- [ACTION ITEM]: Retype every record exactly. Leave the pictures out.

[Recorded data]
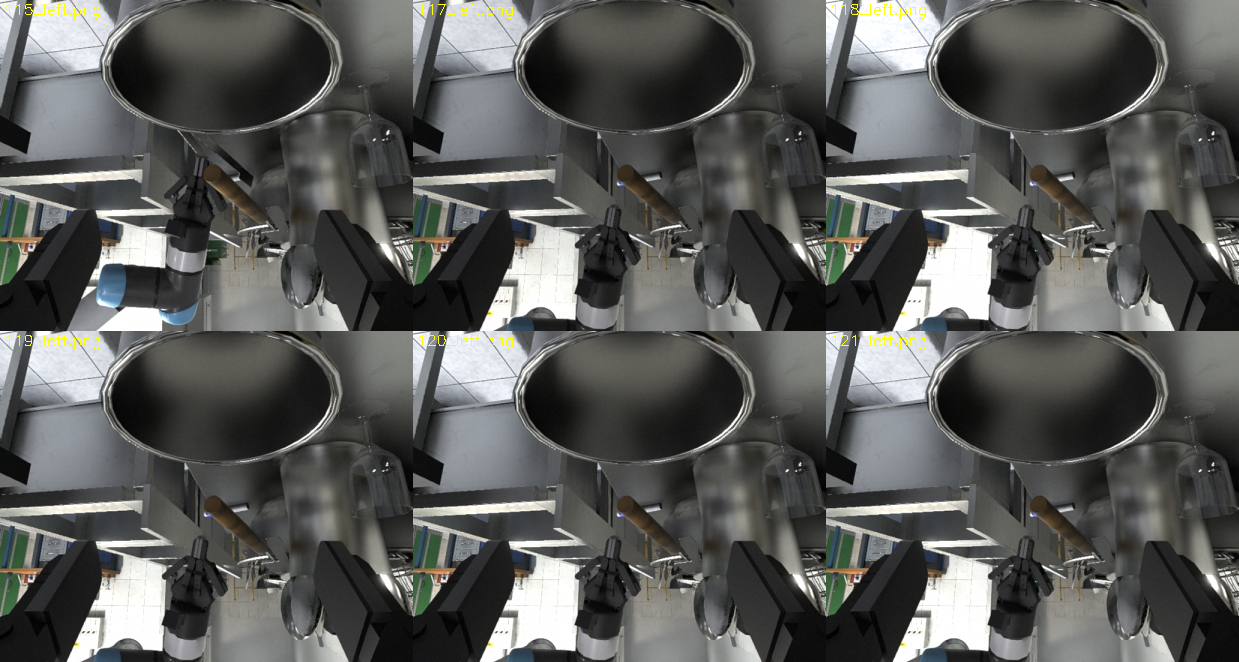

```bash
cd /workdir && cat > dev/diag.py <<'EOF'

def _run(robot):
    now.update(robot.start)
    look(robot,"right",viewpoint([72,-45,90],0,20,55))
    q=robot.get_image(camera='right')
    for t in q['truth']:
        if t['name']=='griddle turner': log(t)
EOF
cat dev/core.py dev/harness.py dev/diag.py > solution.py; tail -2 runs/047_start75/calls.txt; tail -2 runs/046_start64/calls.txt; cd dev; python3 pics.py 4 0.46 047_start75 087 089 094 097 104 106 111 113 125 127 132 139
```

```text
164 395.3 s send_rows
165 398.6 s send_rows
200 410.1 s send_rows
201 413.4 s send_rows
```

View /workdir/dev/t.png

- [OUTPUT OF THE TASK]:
```bash
cd /workdir && cat > dev/diag.py <<'EOF'

def _run(robot):
    now.update(robot.start)
    look(robot,"right",viewpoint([72,-45,90],0,20,55))
    q=robot.get_image(camera='right')
    for t in q['truth']:
        if t['name']=='griddle turner': log(t)
EOF
cat dev/core.py dev/harness.py dev/diag.py > solution.py; tail -2 runs/047_start75/calls.txt; tail -2 runs/046_start64/calls.txt; cd dev; python3 pics.py 4 0.46 047_start75 087 089 094 097 104 106 111 113 125 127 132 139
```

```text
164 395.3 s send_rows
165 398.6 s send_rows
200 410.1 s send_rows
201 413.4 s send_rows
```

View /workdir/dev/t.png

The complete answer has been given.